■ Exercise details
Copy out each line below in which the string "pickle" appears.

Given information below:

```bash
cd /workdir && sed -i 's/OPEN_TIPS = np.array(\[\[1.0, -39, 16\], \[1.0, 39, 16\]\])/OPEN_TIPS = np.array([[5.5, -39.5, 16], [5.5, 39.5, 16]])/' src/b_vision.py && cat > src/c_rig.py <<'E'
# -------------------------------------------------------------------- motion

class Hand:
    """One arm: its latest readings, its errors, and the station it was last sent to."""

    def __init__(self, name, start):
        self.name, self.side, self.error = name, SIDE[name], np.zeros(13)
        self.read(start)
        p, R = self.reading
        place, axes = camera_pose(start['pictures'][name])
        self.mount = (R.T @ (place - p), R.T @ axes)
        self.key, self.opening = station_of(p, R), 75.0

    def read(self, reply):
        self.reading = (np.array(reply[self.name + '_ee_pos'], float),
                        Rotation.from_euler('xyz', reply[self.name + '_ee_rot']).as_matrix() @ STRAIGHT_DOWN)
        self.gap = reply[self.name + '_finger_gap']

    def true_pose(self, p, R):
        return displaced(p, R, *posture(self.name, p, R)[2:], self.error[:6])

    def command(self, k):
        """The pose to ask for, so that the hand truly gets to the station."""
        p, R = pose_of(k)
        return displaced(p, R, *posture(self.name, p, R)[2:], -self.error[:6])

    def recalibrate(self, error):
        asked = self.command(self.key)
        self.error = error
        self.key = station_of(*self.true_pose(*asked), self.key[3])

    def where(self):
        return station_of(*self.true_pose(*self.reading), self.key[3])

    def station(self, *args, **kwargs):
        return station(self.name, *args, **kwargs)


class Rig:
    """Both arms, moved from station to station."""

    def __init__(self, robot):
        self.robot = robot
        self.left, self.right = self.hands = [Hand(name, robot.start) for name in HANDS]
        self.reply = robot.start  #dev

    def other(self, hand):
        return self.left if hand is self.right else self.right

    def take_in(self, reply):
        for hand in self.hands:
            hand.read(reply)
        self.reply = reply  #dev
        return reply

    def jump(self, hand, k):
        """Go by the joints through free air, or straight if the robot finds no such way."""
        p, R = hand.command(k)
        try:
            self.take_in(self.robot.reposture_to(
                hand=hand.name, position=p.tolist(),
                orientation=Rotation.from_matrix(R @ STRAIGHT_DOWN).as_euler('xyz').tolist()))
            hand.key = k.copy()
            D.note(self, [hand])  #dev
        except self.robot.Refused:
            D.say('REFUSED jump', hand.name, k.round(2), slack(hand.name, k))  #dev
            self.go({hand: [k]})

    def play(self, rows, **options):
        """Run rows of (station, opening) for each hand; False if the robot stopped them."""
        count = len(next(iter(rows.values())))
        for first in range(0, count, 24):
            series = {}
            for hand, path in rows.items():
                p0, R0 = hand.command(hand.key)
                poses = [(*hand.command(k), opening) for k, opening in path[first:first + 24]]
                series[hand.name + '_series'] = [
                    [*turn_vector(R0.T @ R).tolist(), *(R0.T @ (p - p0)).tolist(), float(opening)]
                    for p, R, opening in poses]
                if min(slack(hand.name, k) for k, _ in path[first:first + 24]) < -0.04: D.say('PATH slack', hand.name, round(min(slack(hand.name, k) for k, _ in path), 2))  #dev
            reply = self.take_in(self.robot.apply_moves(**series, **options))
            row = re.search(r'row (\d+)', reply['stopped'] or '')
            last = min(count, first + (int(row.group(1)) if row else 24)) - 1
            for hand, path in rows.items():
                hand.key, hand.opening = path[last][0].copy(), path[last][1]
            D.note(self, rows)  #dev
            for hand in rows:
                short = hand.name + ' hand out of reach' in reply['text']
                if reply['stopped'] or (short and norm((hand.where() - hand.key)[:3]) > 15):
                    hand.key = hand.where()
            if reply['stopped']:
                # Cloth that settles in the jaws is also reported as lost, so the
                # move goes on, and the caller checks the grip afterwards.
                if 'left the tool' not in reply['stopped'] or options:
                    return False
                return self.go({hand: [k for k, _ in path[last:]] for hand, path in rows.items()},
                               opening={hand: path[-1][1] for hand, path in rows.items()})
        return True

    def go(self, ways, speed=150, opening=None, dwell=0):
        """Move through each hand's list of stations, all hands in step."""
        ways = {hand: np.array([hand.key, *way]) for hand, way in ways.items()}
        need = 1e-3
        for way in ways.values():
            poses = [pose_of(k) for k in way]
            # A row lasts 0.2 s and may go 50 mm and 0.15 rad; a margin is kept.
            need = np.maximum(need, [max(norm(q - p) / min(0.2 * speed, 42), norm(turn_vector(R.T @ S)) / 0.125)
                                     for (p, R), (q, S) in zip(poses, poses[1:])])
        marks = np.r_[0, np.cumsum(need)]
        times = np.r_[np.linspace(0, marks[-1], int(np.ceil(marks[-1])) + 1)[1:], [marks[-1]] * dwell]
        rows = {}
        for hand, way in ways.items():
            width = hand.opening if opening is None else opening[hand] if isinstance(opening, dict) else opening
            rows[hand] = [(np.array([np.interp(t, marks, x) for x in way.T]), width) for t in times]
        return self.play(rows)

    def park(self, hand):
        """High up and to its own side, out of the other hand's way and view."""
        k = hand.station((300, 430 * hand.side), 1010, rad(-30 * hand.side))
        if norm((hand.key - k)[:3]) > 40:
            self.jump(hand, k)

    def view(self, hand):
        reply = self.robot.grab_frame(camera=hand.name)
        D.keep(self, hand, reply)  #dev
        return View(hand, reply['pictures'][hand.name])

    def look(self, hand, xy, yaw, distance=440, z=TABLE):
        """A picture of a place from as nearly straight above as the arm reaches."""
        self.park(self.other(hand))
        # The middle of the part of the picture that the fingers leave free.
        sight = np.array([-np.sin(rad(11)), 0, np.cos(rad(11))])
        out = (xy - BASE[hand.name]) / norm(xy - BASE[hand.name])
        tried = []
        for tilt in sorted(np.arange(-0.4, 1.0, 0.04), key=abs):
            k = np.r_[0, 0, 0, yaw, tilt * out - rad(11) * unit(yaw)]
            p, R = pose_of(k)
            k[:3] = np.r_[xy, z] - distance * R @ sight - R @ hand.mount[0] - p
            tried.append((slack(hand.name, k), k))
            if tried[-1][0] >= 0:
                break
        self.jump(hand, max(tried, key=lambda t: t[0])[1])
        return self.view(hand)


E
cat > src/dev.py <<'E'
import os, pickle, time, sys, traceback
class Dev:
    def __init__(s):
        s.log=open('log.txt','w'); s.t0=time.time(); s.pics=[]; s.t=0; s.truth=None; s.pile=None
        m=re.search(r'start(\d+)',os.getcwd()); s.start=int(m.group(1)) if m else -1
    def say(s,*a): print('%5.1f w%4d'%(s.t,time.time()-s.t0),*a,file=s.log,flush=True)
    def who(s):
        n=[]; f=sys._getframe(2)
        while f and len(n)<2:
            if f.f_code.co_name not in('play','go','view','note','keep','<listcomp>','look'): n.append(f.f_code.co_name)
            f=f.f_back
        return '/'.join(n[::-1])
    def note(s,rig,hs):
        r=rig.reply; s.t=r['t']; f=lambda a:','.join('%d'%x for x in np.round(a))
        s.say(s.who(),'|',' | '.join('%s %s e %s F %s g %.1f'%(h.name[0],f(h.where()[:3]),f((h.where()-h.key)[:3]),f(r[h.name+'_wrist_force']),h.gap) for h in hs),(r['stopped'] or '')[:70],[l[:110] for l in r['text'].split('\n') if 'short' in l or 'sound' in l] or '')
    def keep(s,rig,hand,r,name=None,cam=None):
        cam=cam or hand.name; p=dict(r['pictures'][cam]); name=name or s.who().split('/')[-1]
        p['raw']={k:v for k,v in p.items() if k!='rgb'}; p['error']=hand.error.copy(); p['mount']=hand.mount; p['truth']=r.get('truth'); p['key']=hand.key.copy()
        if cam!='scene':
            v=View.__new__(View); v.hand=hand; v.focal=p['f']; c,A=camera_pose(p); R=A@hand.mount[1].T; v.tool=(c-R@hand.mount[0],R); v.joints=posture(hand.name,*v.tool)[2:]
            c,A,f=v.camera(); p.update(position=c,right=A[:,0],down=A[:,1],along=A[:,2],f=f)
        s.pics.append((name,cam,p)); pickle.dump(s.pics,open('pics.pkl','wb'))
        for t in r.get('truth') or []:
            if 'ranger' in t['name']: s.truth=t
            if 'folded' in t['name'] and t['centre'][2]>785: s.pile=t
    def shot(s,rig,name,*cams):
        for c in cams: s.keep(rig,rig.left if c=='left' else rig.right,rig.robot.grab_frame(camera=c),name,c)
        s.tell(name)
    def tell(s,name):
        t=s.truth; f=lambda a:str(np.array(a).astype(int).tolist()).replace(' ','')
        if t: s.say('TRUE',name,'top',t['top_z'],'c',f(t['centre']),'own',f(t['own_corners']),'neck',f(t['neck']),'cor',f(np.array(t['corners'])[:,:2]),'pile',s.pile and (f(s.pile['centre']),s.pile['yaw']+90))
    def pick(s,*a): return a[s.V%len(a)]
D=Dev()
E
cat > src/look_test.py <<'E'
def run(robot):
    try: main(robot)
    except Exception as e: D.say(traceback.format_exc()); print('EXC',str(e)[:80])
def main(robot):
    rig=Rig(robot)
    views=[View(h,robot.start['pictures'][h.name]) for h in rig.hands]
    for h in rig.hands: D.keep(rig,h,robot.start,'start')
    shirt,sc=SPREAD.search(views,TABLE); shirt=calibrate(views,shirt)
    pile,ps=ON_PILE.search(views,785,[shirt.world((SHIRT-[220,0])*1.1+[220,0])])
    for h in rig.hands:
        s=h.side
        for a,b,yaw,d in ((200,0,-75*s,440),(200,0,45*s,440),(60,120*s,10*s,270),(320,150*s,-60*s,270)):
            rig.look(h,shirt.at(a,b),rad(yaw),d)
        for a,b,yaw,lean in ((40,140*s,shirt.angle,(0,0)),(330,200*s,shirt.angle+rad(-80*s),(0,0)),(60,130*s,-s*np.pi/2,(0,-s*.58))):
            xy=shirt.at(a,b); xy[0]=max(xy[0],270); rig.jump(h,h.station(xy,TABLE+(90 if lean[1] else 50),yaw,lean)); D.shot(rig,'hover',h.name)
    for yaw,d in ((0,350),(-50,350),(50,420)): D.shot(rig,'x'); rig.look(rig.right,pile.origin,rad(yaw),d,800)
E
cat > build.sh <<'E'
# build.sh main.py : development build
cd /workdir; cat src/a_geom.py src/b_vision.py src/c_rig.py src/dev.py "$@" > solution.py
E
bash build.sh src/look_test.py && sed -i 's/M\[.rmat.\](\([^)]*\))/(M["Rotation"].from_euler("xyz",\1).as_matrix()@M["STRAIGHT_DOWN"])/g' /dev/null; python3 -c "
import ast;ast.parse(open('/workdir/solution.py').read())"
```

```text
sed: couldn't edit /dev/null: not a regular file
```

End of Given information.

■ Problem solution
import os, pickle, time, sys, traceback
        s.pics.append((name,cam,p)); pickle.dump(s.pics,open('pics.pkl','wb'))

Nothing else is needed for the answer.